I flop into the armchair on my return to HQ. There's some breaking news coming in from Ms Moon, who is away for the weekend in Brighton, Sussex, with her daughter Becky. They've been holed-up in a cinema all afternoon watching Barbie the Movie - I presume all the pubs don't open until late afternoon.


It's Saturday morning and my favourite day of the year. It's the Extra Preliminary Round of the FA Cup, I bolt out of the shop door at twelve bells and jump onto the 25 bus. There's a ten minute turnaround before being picked up by 'Casually Dan' in the church car park at the back of our house. In the car are Carlton Town FC programme editor and craft ale connoisseur 'Big Joe' and Dan's six year old daughter Lily. I put Lily on the spot and ask her for a score prediction. She's too coy to fall for that one, but does admit to being a massive fan of the pop band Busted.

The Carlton Massive have a fan called Danny Harkin, who writes a wonderful blog review on all the fish and chip shops he visits on his travels. He even has a column on the said subject in the Carlton programme. Danny has recommended John Dory in Quorn. 


It doesn't disappoint as we join Danny and his family as well as Jason and his lad, Jack. I have a small haddock and a kid's size portion of chips. They are delicious. Danny pens his notes for the next programme as 'Friday I'm in Love' by The Cure is played on the chippy jukebox.
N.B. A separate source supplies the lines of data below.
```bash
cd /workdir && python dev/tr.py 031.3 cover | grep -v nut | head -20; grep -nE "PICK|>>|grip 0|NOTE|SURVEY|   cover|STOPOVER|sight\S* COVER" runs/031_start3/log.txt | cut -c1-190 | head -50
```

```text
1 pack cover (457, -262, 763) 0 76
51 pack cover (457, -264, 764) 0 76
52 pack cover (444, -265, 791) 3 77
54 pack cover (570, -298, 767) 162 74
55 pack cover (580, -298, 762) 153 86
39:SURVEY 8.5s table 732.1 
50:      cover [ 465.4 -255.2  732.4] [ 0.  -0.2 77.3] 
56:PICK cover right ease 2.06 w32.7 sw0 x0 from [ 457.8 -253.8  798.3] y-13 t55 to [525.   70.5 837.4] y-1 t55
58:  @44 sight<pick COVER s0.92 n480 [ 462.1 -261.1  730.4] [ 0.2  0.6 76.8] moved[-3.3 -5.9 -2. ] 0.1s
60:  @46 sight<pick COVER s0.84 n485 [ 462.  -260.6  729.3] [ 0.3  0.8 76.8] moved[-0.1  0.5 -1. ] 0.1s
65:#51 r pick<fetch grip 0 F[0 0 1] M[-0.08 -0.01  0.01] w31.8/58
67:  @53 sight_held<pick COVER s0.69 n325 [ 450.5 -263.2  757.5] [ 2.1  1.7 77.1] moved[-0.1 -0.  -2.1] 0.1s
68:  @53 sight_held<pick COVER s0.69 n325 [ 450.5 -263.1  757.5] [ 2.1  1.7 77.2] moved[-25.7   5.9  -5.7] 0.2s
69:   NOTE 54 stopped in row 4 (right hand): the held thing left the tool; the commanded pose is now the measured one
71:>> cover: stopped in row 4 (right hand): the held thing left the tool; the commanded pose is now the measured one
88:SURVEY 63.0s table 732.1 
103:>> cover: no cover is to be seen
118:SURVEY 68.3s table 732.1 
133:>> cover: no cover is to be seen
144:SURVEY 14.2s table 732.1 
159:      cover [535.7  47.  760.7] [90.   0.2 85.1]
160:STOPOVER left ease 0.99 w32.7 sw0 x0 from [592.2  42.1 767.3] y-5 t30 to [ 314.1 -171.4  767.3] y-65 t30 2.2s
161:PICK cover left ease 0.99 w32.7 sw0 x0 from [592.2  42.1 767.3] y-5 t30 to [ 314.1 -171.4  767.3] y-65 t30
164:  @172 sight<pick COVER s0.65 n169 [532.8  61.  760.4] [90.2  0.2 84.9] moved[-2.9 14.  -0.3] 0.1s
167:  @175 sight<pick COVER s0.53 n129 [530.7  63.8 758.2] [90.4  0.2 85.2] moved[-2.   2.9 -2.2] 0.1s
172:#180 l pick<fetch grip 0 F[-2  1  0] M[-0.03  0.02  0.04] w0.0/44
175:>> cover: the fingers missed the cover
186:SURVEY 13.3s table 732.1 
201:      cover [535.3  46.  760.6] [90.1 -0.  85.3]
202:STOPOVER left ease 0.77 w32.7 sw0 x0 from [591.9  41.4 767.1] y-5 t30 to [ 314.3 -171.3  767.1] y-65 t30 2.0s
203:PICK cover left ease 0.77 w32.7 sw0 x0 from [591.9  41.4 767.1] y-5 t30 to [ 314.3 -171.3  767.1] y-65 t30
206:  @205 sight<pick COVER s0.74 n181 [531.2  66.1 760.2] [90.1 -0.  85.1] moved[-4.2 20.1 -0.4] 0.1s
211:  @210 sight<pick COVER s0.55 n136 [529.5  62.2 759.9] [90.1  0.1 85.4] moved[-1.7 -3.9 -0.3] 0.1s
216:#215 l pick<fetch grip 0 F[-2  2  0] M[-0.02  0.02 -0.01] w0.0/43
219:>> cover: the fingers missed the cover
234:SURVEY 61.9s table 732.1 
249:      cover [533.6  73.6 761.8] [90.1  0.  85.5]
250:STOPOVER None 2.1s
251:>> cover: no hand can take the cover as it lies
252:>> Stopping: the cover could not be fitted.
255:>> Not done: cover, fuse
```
The ground is a 5 minute drive away. I've been many a time when it had a lush grass surface. It saddens me that they have gone down the 3G route. It looks like it needs a refurb too. It's £10 on the gate. There's a good gathering of the flock from Carlton. It's the usual cast of characters such as 'Mad Gav', 'Miller Mouse', 'Cafe Catherine' 'Club Shop Ken' plus members of the committee such as Chairman Mick Garton and Dave Hodgson. Johnny Hand is today's roving matchday reporter as DJ Murph is on his jollies.


The DJ is spinning 'Blue Monday' by New Order - it's the U.K's biggest selling 12" single of all-time, as Dan reminds me, selling over one million copies. I've been stressing over this tie since the draw was made a few weeks ago. Quorn have a strong starting line up including four lads from Nottingham.

There has been a shift in strategy by Carlton Town FC. Some of the higher earners and old-timers have departed the club. Fresher, hungrier, younger lads have been recruited. A partnership has been formed with the inner city side Pass Move and Grin. It's a big step up for some lads, but many are flourishing  during the pre-season. It's a bold move by joint managers Tommy Brookbanks and Mark Harvey, but it's a policy I applaud and believe in.


The Millers should be 2-0 up in the first 15 minutes as I view the game with a groundhopper from Ellistown who I haven't seen in ages. Against the run of play Quorn take the lead with a worldy strike from Tyrell Shannon-Lewis. Quorn grab the game by the scruff of the neck and are unlucky not to add to their tally. 'Felix the Cat' is in fine form in the Carlton Town nets.

The Quorn DJ continues his good run by playing 'Chime' by electro-pop band Orbital as well as an old Daft Punk track. There are a few worried faces in the clubhouse as £1125 prize money is up for grabs to the winners and also a home tie against Step 5 opposition.

Tommy looks to have rallied the troops at the half time break. The Millers look more aggressive and joined up, There's a bad injury to Tyree Wilson, it sees the lively youngster stretchered off after a long delay. We wish him a speedy recovery.


It looks like it's going to be one of those days as chances go begging. Romello Nangle sees a spot kick superbly saved by the young Quorn shot stopper. With five minutes remaining Lamin Manneh skins former NFFC scholar Silivo Bello, he flicks a cross in that is met by substitute Mussa Jawara, who runs in from the blind side of a defender before hitting the onion bag. It's a well deserved equaliser, but frustrating too, for the away following, that the game couldn't be put to bed at the first time of asking.

The Carlton young guns have put on a show in the second half and hopefully the job can be completed on Tuesday evening where I had planned to watch Lincoln City away to Notts County in the League Cup. The FA Cup must come first though.

Men of the Match: Crazy Steve (720 miles), Quorn 'keeper and Casually Dan for the piloting.